For a moment longer they saw her prancing up the airy stair, and then a bank of cloud hid her from their eyes. They knew she was behind it, though, because of the brightness that shone about its thick dark edge.

'Well, I'm jiggered!' said the Policeman, staring upwards, and scratching his head under its helmet.

'And well you might be!' said Mary Poppins, with such a ferocious snap that anyone else might have thought she was really cross with the Policeman. But Jane and Michael were not taken in by that snap. For they could see in Mary Poppins's eyes something that, if she were anybody else but Mary Poppins, might have been described as tears….

'Could we have imagined it?' said Michael, when they got home and told the story to their Mother.

'Perhaps,' said Mrs. Banks. 'We imagine strange and lovely things, my darling.'

'But what about Mary Poppins's gloves?' said Jane. 'We saw her give them away to Maia. And she's not wearing them now. So it must be true!'

'What, Mary Poppins!' exclaimed Mrs. Banks. 'Your best fur-topped gloves! You gave them away!'

Mary Poppins sniffed.

'My gloves are my gloves and I do what I like with them!' she said haughtily.

And she straightened her hat and went down to the Kitchen to have her tea….

CHAPTER 12

WEST WIND

IT WAS THE first day of Spring.

Jane and Michael knew this at once, because they heard Mr. Banks singing in his bath, and there was only one day in the year when he did that.

They always remembered that particular morning. For one thing, it was the first time they were allowed to come downstairs for breakfast, and for another Mr. Banks lost his black bag. So that the day began with two extraordinary happenings.

'Where is my BAG?' shouted Mr. Banks, turning round and round in the hall like a dog chasing its tail.

And everybody else began running round and round too — Ellen and Mrs. Brill and the children. Even Robertson Ay made a special effort and turned round twice. At last Mr. Banks discovered the bag himself in his study, and he rushed into the hall with it, holding it aloft.

'Now,' he said, as though he were delivering a sermon, 'my bag is always kept in one place. Here. On the umbrella-stand. Who put it in the study?' he roared.

'You did, my dear, when you took the Income Tax papers out of it last night,' said Mrs. Banks.

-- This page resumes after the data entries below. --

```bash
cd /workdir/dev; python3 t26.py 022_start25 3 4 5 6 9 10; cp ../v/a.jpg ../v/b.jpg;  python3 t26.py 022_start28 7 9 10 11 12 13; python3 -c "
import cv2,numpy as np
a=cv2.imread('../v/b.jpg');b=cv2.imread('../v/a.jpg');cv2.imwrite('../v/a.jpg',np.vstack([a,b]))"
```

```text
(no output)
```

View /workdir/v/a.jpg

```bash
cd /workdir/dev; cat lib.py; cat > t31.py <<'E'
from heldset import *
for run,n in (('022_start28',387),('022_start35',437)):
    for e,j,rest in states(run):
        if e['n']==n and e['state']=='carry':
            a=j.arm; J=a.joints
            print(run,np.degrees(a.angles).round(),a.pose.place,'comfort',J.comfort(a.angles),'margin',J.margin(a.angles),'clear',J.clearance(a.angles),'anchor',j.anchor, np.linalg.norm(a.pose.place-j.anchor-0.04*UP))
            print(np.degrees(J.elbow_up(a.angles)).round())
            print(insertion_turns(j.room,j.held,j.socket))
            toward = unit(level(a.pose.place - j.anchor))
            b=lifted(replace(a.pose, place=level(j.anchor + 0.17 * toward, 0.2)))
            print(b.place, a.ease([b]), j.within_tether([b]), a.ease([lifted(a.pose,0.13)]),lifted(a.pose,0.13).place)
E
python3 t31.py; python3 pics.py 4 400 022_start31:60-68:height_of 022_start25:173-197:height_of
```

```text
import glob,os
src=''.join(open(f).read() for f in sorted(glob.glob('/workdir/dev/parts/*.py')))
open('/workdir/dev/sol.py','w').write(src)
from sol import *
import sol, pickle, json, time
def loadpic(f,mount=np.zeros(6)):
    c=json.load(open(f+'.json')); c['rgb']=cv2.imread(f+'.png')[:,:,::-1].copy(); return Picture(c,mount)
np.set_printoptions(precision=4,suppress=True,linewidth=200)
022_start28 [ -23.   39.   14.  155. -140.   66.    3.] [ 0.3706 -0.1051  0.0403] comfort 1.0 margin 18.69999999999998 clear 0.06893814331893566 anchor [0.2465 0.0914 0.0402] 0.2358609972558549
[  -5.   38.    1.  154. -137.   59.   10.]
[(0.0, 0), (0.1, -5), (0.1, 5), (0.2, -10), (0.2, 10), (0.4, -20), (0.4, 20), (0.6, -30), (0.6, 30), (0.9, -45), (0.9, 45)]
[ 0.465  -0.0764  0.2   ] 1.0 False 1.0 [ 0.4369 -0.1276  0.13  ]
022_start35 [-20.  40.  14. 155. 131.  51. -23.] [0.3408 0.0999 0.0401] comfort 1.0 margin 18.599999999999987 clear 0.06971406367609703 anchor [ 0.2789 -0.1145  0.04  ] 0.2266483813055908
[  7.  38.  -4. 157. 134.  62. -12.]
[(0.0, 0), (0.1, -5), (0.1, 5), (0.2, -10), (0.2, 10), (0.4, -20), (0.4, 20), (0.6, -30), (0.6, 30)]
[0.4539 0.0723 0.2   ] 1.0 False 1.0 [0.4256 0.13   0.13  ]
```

Mr. Banks gave her such a hurt look that she wished she had been less tactless and had said she had put it there herself.

'Humph — Urrumph!' he said, blowing his nose very hard and taking his overcoat from its peg. He walked with it to the front door.

'Hullo,' he said more cheerfully, 'the Parrot TUlips are in bud!' He went into the garden and sniffed the air. 'H'm, wind's in the West, I think.' He looked down towards Admiral Boom's house where the telescope weathercock swung. 'I thought so,' he said. 'Westerly weather. Bright and balmy. I won't take an overcoat.'

And with that he picked up his bag and his bowler hat and hurried away to the City.

'Did you hear what he said?' Michael grabbed Jane's arm.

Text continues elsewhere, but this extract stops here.